SRINAGAR : A senior minister in Jammu and Kashmir government Sunday condemned the Union Defence Minister Manohar Parrikar's remarks on reviving the state-backed militia to deal with insurgency in the state.

Terming Parrikar's views as "absurd," J&K's Education Minister, Naeem Akhtar said such practices are "illegal" and "unconstitutional."

“Whosoever is dishing out such absurd views is grossly ignorant about both the ground realities in Kashmir and the law,” Akhtar, who belongs to the Peoples Democratic Party (PDP), said in a statement.

The Defence Minister's remarks on using "terrorists to kill terrorists" had sparked anguish in J&K with the opposition and separatists hitting out at the BJP as well as the coalition government for trying to push Kashmir back to the early nineties.
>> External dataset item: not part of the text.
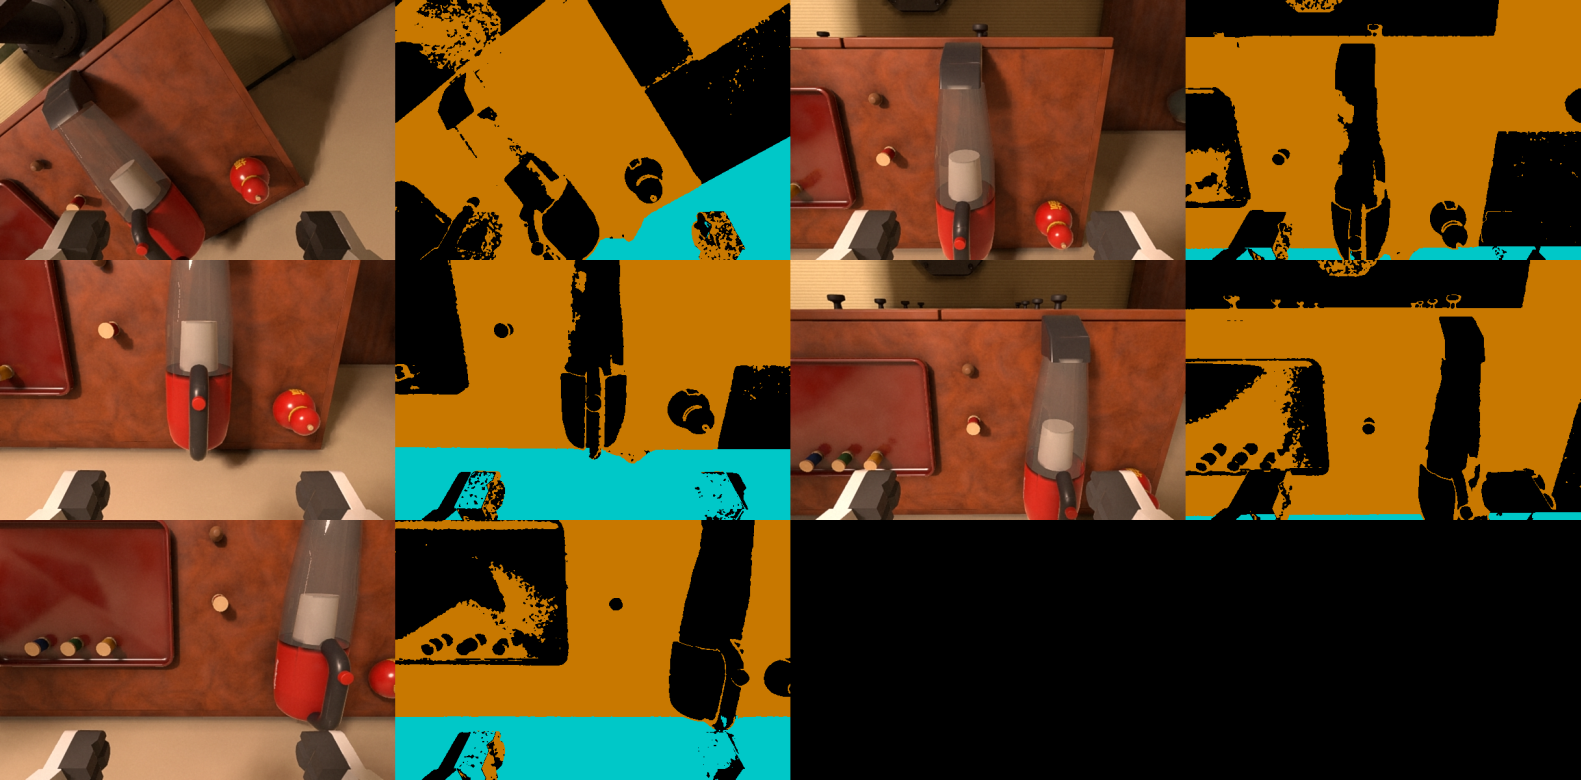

"We have to neutralise terrorists through terrorists only. Why can't we do it? We should do it. Why does my soldier have to do it?" Parrikar had said in New Delhi last week, hours ahead of his two-day visit to J&K.

Referring to the landmark judgement of the Supreme Court on Salwa Judam, the government-backed militia used by Chhattisgarh government to deal with the Maoists, Akhtar said the law is clear that arms can’t be given to a civilian to kill and “anybody doing so will be an abettor of the offence under Section 302 of the Indian Penal Code.”

“PDP has earned its credibility among the masses by rising against and holding back such practices. So if somebody has made any statement on the issue, he must be completely ignorant about the law,” Akhtar said.

Blaming the National Conference and Congress for creation of Ikhwanis, the dreaded counter-insurgency militia sponsored by New Delhi to fight insurgency in Kashmir, Akhtar said they were used for "political purposes."

“Everybody knows how in 2002, the PDP-led coalition government not only ended the infamous Ikhwan culture, but also wound up the dreaded Task Force. Except PDP, all other political parties and groups in Kashmir including NC and Congress ruthlessly used the government-gunmen for political purposes."

Soon after the controversy erupted, former Chief Minister Omar Abdullah accused the incumbent Chief Minister Mufti Mohammad Sayeed of reviving the Ikhwanis in the state.

“It was National Conference which provided political space to Ikhwanis in 1996 by sending them to the legislature and Congress was not far behind in institutionalizing Ikhwan culture by offering some noted Ikhwanis space in the party’s rank and file,” he said.